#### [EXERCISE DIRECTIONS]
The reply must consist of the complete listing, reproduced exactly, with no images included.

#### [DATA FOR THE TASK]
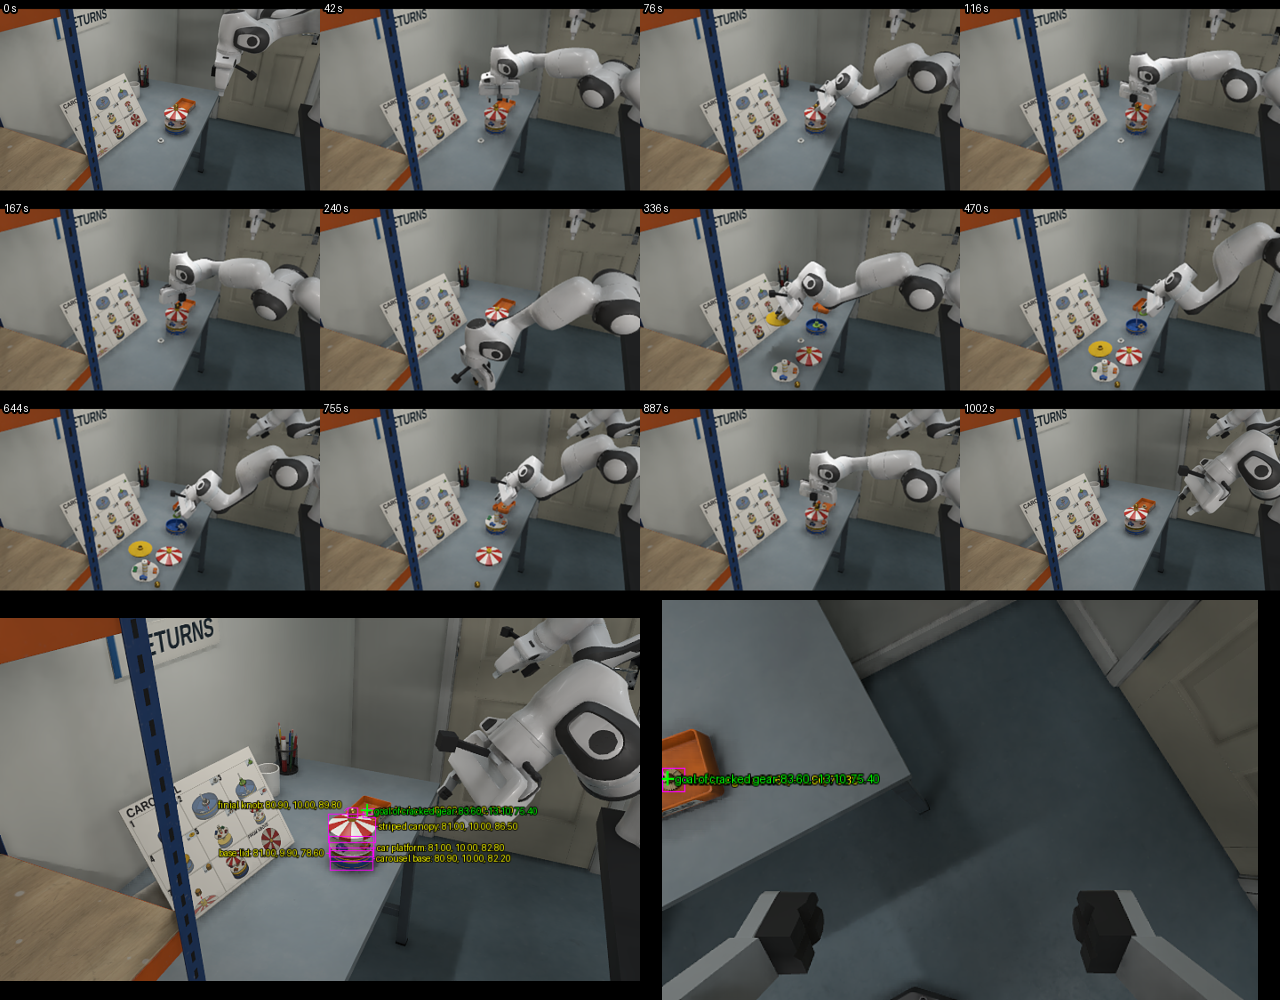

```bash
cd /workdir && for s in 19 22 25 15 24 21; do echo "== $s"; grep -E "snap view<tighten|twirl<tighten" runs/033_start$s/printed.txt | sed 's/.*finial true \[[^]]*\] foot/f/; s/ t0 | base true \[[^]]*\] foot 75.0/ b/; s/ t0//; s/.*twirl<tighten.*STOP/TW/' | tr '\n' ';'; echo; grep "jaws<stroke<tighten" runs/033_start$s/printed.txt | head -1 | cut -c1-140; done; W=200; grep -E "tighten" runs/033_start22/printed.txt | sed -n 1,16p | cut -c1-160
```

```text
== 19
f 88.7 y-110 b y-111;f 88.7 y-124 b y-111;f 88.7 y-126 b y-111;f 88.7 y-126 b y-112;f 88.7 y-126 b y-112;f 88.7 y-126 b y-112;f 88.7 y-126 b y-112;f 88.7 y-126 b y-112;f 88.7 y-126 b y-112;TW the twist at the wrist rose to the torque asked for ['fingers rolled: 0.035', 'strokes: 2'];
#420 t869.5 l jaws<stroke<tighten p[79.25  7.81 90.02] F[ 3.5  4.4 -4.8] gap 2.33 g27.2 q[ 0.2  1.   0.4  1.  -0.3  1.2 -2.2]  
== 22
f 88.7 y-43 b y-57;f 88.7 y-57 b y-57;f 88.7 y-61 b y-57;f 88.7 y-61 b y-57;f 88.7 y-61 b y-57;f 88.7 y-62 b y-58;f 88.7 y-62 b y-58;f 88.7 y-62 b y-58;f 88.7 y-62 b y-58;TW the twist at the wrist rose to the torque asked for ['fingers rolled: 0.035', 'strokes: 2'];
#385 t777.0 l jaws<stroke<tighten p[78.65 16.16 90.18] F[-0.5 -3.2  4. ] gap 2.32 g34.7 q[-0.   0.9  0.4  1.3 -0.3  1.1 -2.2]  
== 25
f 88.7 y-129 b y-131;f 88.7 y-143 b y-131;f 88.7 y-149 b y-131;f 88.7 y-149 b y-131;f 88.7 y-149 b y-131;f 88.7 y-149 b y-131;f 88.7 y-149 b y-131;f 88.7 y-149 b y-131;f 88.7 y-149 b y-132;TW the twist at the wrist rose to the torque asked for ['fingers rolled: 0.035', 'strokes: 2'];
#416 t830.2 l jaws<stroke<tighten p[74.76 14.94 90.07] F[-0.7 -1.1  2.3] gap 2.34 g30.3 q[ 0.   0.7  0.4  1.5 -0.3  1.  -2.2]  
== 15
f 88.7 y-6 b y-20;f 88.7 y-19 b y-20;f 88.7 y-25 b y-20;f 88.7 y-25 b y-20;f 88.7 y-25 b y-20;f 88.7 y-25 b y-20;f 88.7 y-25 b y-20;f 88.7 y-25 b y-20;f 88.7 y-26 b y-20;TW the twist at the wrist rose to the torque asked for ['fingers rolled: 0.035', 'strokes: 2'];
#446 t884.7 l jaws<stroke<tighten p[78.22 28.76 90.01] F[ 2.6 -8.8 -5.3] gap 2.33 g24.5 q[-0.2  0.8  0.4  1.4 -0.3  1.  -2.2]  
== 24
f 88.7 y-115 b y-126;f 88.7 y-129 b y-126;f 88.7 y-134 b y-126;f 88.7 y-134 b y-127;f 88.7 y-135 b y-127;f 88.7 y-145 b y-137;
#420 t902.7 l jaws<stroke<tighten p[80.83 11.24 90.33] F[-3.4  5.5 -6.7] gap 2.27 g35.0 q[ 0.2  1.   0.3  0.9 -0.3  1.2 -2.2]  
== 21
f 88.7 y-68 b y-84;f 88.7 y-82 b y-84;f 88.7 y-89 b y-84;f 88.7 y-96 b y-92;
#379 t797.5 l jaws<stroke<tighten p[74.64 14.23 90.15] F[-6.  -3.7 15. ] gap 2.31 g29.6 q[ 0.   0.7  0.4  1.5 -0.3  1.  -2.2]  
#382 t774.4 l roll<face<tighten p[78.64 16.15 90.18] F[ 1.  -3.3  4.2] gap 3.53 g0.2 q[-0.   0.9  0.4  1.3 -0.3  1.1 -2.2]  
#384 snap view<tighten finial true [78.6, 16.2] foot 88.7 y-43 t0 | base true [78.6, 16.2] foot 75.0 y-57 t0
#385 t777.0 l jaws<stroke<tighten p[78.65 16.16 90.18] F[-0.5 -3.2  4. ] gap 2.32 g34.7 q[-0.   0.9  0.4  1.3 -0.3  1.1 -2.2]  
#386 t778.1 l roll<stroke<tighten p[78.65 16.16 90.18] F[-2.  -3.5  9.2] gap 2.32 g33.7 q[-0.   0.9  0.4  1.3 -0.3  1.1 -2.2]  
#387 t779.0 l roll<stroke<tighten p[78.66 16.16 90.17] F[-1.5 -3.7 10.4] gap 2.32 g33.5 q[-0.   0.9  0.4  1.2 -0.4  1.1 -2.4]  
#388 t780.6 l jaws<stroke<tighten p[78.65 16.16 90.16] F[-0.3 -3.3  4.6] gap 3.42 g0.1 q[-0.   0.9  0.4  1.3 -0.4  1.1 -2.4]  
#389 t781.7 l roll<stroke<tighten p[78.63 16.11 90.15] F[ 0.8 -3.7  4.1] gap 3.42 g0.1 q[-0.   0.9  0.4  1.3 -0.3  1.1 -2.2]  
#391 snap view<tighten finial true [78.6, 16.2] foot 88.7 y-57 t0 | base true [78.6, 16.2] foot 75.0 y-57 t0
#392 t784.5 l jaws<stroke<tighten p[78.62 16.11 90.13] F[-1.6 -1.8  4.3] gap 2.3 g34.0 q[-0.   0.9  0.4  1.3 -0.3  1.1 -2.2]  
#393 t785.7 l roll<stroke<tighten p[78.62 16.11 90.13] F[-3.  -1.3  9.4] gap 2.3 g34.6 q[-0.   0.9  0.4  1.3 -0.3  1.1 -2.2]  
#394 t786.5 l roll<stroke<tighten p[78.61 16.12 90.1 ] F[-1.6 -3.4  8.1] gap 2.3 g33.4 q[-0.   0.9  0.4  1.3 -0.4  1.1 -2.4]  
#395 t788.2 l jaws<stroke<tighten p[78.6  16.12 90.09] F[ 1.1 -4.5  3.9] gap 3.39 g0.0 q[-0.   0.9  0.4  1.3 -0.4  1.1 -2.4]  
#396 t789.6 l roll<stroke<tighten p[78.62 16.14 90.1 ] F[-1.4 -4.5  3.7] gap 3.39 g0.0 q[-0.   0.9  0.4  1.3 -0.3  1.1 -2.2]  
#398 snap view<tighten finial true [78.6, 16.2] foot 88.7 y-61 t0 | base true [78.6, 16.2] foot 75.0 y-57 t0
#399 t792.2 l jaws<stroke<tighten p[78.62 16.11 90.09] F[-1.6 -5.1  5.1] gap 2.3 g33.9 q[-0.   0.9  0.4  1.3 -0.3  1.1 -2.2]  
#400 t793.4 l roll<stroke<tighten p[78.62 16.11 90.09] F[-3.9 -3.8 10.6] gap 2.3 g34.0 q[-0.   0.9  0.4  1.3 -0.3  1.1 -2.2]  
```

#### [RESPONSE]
```bash
cd /workdir && for s in 19 22 25 15 24 21; do echo "== $s"; grep -E "snap view<tighten|twirl<tighten" runs/033_start$s/printed.txt | sed 's/.*finial true \[[^]]*\] foot/f/; s/ t0 | base true \[[^]]*\] foot 75.0/ b/; s/ t0//; s/.*twirl<tighten.*STOP/TW/' | tr '\n' ';'; echo; grep "jaws<stroke<tighten" runs/033_start$s/printed.txt | head -1 | cut -c1-140; done; W=200; grep -E "tighten" runs/033_start22/printed.txt | sed -n 1,16p | cut -c1-160
```

```text
== 19
f 88.7 y-110 b y-111;f 88.7 y-124 b y-111;f 88.7 y-126 b y-111;f 88.7 y-126 b y-112;f 88.7 y-126 b y-112;f 88.7 y-126 b y-112;f 88.7 y-126 b y-112;f 88.7 y-126 b y-112;f 88.7 y-126 b y-112;TW the twist at the wrist rose to the torque asked for ['fingers rolled: 0.035', 'strokes: 2'];
#420 t869.5 l jaws<stroke<tighten p[79.25  7.81 90.02] F[ 3.5  4.4 -4.8] gap 2.33 g27.2 q[ 0.2  1.   0.4  1.  -0.3  1.2 -2.2]  
== 22
f 88.7 y-43 b y-57;f 88.7 y-57 b y-57;f 88.7 y-61 b y-57;f 88.7 y-61 b y-57;f 88.7 y-61 b y-57;f 88.7 y-62 b y-58;f 88.7 y-62 b y-58;f 88.7 y-62 b y-58;f 88.7 y-62 b y-58;TW the twist at the wrist rose to the torque asked for ['fingers rolled: 0.035', 'strokes: 2'];
#385 t777.0 l jaws<stroke<tighten p[78.65 16.16 90.18] F[-0.5 -3.2  4. ] gap 2.32 g34.7 q[-0.   0.9  0.4  1.3 -0.3  1.1 -2.2]  
== 25
f 88.7 y-129 b y-131;f 88.7 y-143 b y-131;f 88.7 y-149 b y-131;f 88.7 y-149 b y-131;f 88.7 y-149 b y-131;f 88.7 y-149 b y-131;f 88.7 y-149 b y-131;f 88.7 y-149 b y-131;f 88.7 y-149 b y-132;TW the twist at the wrist rose to the torque asked for ['fingers rolled: 0.035', 'strokes: 2'];
#416 t830.2 l jaws<stroke<tighten p[74.76 14.94 90.07] F[-0.7 -1.1  2.3] gap 2.34 g30.3 q[ 0.   0.7  0.4  1.5 -0.3  1.  -2.2]  
== 15
f 88.7 y-6 b y-20;f 88.7 y-19 b y-20;f 88.7 y-25 b y-20;f 88.7 y-25 b y-20;f 88.7 y-25 b y-20;f 88.7 y-25 b y-20;f 88.7 y-25 b y-20;f 88.7 y-25 b y-20;f 88.7 y-26 b y-20;TW the twist at the wrist rose to the torque asked for ['fingers rolled: 0.035', 'strokes: 2'];
#446 t884.7 l jaws<stroke<tighten p[78.22 28.76 90.01] F[ 2.6 -8.8 -5.3] gap 2.33 g24.5 q[-0.2  0.8  0.4  1.4 -0.3  1.  -2.2]  
== 24
f 88.7 y-115 b y-126;f 88.7 y-129 b y-126;f 88.7 y-134 b y-126;f 88.7 y-134 b y-127;f 88.7 y-135 b y-127;f 88.7 y-145 b y-137;
#420 t902.7 l jaws<stroke<tighten p[80.83 11.24 90.33] F[-3.4  5.5 -6.7] gap 2.27 g35.0 q[ 0.2  1.   0.3  0.9 -0.3  1.2 -2.2]  
== 21
f 88.7 y-68 b y-84;f 88.7 y-82 b y-84;f 88.7 y-89 b y-84;f 88.7 y-96 b y-92;
#379 t797.5 l jaws<stroke<tighten p[74.64 14.23 90.15] F[-6.  -3.7 15. ] gap 2.31 g29.6 q[ 0.   0.7  0.4  1.5 -0.3  1.  -2.2]  
#382 t774.4 l roll<face<tighten p[78.64 16.15 90.18] F[ 1.  -3.3  4.2] gap 3.53 g0.2 q[-0.   0.9  0.4  1.3 -0.3  1.1 -2.2]  
#384 snap view<tighten finial true [78.6, 16.2] foot 88.7 y-43 t0 | base true [78.6, 16.2] foot 75.0 y-57 t0
#385 t777.0 l jaws<stroke<tighten p[78.65 16.16 90.18] F[-0.5 -3.2  4. ] gap 2.32 g34.7 q[-0.   0.9  0.4  1.3 -0.3  1.1 -2.2]  
#386 t778.1 l roll<stroke<tighten p[78.65 16.16 90.18] F[-2.  -3.5  9.2] gap 2.32 g33.7 q[-0.   0.9  0.4  1.3 -0.3  1.1 -2.2]  
#387 t779.0 l roll<stroke<tighten p[78.66 16.16 90.17] F[-1.5 -3.7 10.4] gap 2.32 g33.5 q[-0.   0.9  0.4  1.2 -0.4  1.1 -2.4]  
#388 t780.6 l jaws<stroke<tighten p[78.65 16.16 90.16] F[-0.3 -3.3  4.6] gap 3.42 g0.1 q[-0.   0.9  0.4  1.3 -0.4  1.1 -2.4]  
#389 t781.7 l roll<stroke<tighten p[78.63 16.11 90.15] F[ 0.8 -3.7  4.1] gap 3.42 g0.1 q[-0.   0.9  0.4  1.3 -0.3  1.1 -2.2]  
#391 snap view<tighten finial true [78.6, 16.2] foot 88.7 y-57 t0 | base true [78.6, 16.2] foot 75.0 y-57 t0
#392 t784.5 l jaws<stroke<tighten p[78.62 16.11 90.13] F[-1.6 -1.8  4.3] gap 2.3 g34.0 q[-0.   0.9  0.4  1.3 -0.3  1.1 -2.2]  
#393 t785.7 l roll<stroke<tighten p[78.62 16.11 90.13] F[-3.  -1.3  9.4] gap 2.3 g34.6 q[-0.   0.9  0.4  1.3 -0.3  1.1 -2.2]  
#394 t786.5 l roll<stroke<tighten p[78.61 16.12 90.1 ] F[-1.6 -3.4  8.1] gap 2.3 g33.4 q[-0.   0.9  0.4  1.3 -0.4  1.1 -2.4]  
#395 t788.2 l jaws<stroke<tighten p[78.6  16.12 90.09] F[ 1.1 -4.5  3.9] gap 3.39 g0.0 q[-0.   0.9  0.4  1.3 -0.4  1.1 -2.4]  
#396 t789.6 l roll<stroke<tighten p[78.62 16.14 90.1 ] F[-1.4 -4.5  3.7] gap 3.39 g0.0 q[-0.   0.9  0.4  1.3 -0.3  1.1 -2.2]  
#398 snap view<tighten finial true [78.6, 16.2] foot 88.7 y-61 t0 | base true [78.6, 16.2] foot 75.0 y-57 t0
#399 t792.2 l jaws<stroke<tighten p[78.62 16.11 90.09] F[-1.6 -5.1  5.1] gap 2.3 g33.9 q[-0.   0.9  0.4  1.3 -0.3  1.1 -2.2]  
#400 t793.4 l roll<stroke<tighten p[78.62 16.11 90.09] F[-3.9 -3.8 10.6] gap 2.3 g34.0 q[-0.   0.9  0.4  1.3 -0.3  1.1 -2.2]  
```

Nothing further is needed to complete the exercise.